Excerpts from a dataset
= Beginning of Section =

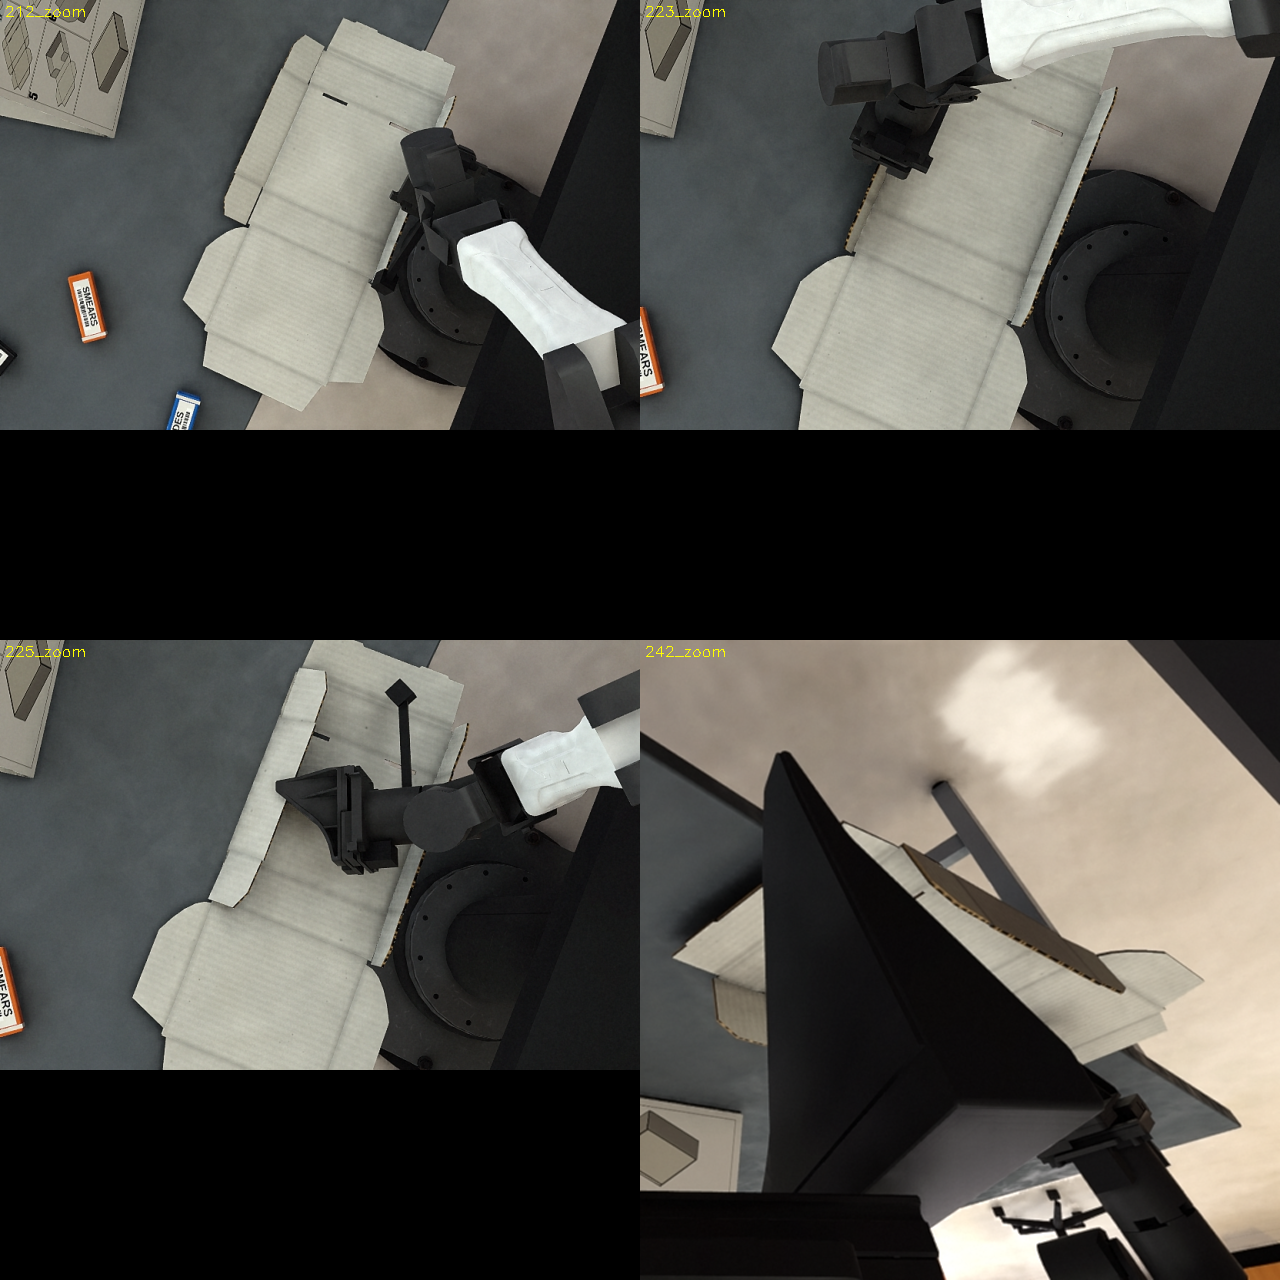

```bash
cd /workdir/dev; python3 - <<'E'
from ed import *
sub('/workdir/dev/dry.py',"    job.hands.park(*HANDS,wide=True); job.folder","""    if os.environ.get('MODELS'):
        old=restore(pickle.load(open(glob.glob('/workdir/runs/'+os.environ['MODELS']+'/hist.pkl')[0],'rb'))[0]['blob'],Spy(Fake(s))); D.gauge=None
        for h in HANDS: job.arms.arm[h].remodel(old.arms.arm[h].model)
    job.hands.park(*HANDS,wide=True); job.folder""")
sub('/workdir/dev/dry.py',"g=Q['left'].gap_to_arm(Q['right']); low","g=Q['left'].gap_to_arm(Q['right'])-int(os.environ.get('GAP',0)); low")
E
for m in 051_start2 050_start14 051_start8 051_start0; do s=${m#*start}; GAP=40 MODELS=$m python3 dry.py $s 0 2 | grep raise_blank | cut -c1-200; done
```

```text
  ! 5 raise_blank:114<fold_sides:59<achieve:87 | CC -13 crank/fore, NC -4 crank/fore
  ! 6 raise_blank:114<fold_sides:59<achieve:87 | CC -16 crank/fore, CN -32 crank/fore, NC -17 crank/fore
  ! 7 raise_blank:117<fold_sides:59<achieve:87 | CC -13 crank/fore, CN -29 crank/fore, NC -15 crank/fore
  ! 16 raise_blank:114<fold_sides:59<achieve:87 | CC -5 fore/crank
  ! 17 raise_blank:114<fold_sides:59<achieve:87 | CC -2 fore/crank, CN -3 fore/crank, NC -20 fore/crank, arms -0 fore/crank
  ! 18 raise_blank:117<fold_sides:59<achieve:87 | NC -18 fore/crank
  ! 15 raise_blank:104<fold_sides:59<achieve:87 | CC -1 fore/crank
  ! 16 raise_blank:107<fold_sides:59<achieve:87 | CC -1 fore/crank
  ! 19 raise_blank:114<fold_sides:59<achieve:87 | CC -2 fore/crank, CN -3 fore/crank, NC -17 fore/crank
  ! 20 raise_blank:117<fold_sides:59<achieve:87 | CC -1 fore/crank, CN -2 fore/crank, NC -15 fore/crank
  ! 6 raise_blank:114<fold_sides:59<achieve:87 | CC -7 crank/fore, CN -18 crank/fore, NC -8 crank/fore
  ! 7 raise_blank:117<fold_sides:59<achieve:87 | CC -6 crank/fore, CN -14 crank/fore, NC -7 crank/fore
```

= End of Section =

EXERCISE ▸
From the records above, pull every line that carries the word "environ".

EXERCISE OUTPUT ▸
sub('/workdir/dev/dry.py',"    job.hands.park(*HANDS,wide=True); job.folder","""    if os.environ.get('MODELS'):
        old=restore(pickle.load(open(glob.glob('/workdir/runs/'+os.environ['MODELS']+'/hist.pkl')[0],'rb'))[0]['blob'],Spy(Fake(s))); D.gauge=None
sub('/workdir/dev/dry.py',"g=Q['left'].gap_to_arm(Q['right']); low","g=Q['left'].gap_to_arm(Q['right'])-int(os.environ.get('GAP',0)); low")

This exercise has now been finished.